It’s fair to say there’s been a reboot and reinvigorated discussions around the criticality of investing in paid parental leave reform this year from across political divide, industry and community groups. There’s a broad recognition that Australia scores poorly on paid parental leave funding and that we need more fathers incentivised to use it.
The Albanese Government has been swift in communicating its intent to shift the dial by increasing the number of paid weeks offered, lifting the eligibility cap, making it more flexible and removing references to primary and secondary carer labels that encourage both parents to participate in taking the leave, but is it enough?
The need for cross-sector collaboration
Good work and family policy requires both government and employers working together to achieve better outcomes for all working families.
Work life conflict is real and it’s costing our economy and community and it demands renewed focus and attention as we recover from the pandemic. We have a unique opportunity to rethink the way we bridge the work and family divide that we must not squander.
Family friendly policies, such as paid parental leave and flexible work, enable employees – and their families – to combine work and caring responsibilities. They also help employers to attract, engage and retain their employees.
The evidence is clear – accessible and well-funded paid parental leave is crucial if we want people to stay connected to the workforce, but it’s also vital to support the health and wellbeing of women and children and to improve wider gender equality outcomes. And ‘yes’, men DO want access to paid parental leave too.
The Federal Government wants to see the Commonwealth scheme as complementing the work being done by employers.
In a press conference announcement earlier this week, the Federal Minister for Social Services, Amanda Rishworth visited law firm Baker McKenzie [which offers 26 weeks gender-equal flexible paid parental leave including Superannuation] and shared how the Albanese Government’s PPL changes are “catching up” to the investments some employers are already making, and praised the progressive efforts of companies such as Baker McKenzie who are certified as a Family Inclusive Workplace.
Minister Rishworth shared the government’s commitment to encouraging more organisations to adopt family-friendly practices, using the National Work & Family Standards to help benchmark progress and identify areas for improvement so more organisations can be certified as family-inclusive. More importantly, making the case for what can be achieved when focusing on the “investment” that such policies allow, rather than any kind of “deficit” some may focus on when simply looking at raw costs alone.

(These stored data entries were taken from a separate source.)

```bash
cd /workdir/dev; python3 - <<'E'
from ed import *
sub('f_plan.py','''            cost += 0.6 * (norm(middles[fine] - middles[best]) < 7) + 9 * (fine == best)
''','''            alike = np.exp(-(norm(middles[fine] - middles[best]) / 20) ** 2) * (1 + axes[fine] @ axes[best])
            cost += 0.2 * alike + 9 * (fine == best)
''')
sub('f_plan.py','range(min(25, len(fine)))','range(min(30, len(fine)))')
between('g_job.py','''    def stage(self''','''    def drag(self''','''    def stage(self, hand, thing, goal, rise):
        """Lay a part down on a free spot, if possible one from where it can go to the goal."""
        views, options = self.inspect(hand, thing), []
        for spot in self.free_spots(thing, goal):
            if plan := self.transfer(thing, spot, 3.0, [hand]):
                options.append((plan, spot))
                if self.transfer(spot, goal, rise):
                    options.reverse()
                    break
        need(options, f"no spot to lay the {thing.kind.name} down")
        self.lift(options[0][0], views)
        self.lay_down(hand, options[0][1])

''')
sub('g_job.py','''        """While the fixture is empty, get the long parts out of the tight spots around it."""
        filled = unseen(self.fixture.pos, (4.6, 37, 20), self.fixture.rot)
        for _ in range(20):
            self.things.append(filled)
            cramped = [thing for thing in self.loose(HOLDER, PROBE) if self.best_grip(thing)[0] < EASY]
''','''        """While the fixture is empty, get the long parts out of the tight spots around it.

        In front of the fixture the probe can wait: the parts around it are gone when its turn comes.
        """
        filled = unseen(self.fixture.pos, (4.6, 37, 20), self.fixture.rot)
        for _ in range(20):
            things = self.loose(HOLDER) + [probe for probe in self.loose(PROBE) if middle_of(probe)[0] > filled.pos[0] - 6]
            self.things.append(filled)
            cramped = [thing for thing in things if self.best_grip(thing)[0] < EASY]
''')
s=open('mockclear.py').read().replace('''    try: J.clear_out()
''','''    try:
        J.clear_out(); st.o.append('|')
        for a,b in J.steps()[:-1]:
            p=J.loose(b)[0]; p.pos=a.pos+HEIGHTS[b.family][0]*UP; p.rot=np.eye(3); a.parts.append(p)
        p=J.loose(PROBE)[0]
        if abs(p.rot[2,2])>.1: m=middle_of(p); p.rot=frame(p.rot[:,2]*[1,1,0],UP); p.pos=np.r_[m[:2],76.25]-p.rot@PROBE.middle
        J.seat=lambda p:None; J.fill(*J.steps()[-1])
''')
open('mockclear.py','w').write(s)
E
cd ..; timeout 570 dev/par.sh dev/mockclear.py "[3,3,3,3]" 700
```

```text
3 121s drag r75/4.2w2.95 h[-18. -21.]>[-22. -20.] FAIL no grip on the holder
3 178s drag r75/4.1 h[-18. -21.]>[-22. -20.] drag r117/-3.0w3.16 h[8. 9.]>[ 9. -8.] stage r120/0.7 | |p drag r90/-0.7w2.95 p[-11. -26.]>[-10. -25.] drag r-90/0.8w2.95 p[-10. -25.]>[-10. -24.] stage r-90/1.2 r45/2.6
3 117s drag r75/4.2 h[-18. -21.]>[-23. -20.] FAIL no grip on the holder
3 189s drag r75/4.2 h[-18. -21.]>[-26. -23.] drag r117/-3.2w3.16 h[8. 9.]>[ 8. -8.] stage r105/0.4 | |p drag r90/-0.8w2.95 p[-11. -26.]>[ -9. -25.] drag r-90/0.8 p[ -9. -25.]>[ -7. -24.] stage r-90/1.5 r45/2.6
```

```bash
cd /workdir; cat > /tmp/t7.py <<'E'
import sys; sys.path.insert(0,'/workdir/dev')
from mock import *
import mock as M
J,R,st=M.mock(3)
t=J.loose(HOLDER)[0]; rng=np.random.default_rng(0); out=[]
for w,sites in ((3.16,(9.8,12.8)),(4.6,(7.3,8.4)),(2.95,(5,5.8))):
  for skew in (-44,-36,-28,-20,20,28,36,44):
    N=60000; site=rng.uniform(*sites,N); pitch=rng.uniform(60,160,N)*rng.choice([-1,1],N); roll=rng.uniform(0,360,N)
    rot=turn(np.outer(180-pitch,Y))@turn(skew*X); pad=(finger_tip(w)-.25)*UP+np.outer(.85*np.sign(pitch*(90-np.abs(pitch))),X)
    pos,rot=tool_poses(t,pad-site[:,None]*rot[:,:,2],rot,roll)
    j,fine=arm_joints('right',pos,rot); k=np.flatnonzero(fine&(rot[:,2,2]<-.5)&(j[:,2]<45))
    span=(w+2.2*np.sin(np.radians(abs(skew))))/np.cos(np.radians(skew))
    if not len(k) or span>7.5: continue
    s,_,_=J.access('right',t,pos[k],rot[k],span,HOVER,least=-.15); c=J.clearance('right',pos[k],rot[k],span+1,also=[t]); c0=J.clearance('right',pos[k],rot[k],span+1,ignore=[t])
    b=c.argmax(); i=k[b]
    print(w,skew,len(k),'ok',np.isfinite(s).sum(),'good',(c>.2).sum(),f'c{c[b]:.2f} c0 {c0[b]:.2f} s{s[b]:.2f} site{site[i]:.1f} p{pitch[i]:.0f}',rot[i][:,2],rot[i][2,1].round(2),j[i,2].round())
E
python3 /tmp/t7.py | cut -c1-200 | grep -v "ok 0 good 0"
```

“The family inclusive workplace is really important work to bring other organisations up to scratch to talk about the benefits– but to talk about it from an investment model, not a deficit model”.
The Hon. Amanda Rishworth MP, Federal Minister for Social Services
Championing Family Friendly Workplaces is an important step forward in enabling more employers to measure the positive and effective investment that comes from embedding great paid parental leave policies and other support mechanisms for working families.
We’re at a pivotal ‘future of work’ juncture in the evolution of the relationship between an employee, their family and their workplace – if we can bridge the business and family divide and better address work and care policy, they’ll be positive consequences that will be sustained for generations to come.
With UN World Children’s Day approaching on Sunday, we need to remember this connection, always. Numerous studies have highlighted the link between paid parental leave for mothers and child and maternal health, while other research shows the link between PPL for fathers and their connection to their children and ability to support at home.
Together with our partner UNICEF Australia, we’re calling on all workplaces across the public and private sectors to assess their current workplace family-friendly policies and practices by being benchmarked as part of the National Work & Family Standards to determine what they can do to be a more family inclusive workplace and ease the rising pressures families face trying to combine their work and caring responsibilities.
Let’s invest in Australia being a family-friendly nation; that’s a place I’d be proud to call home.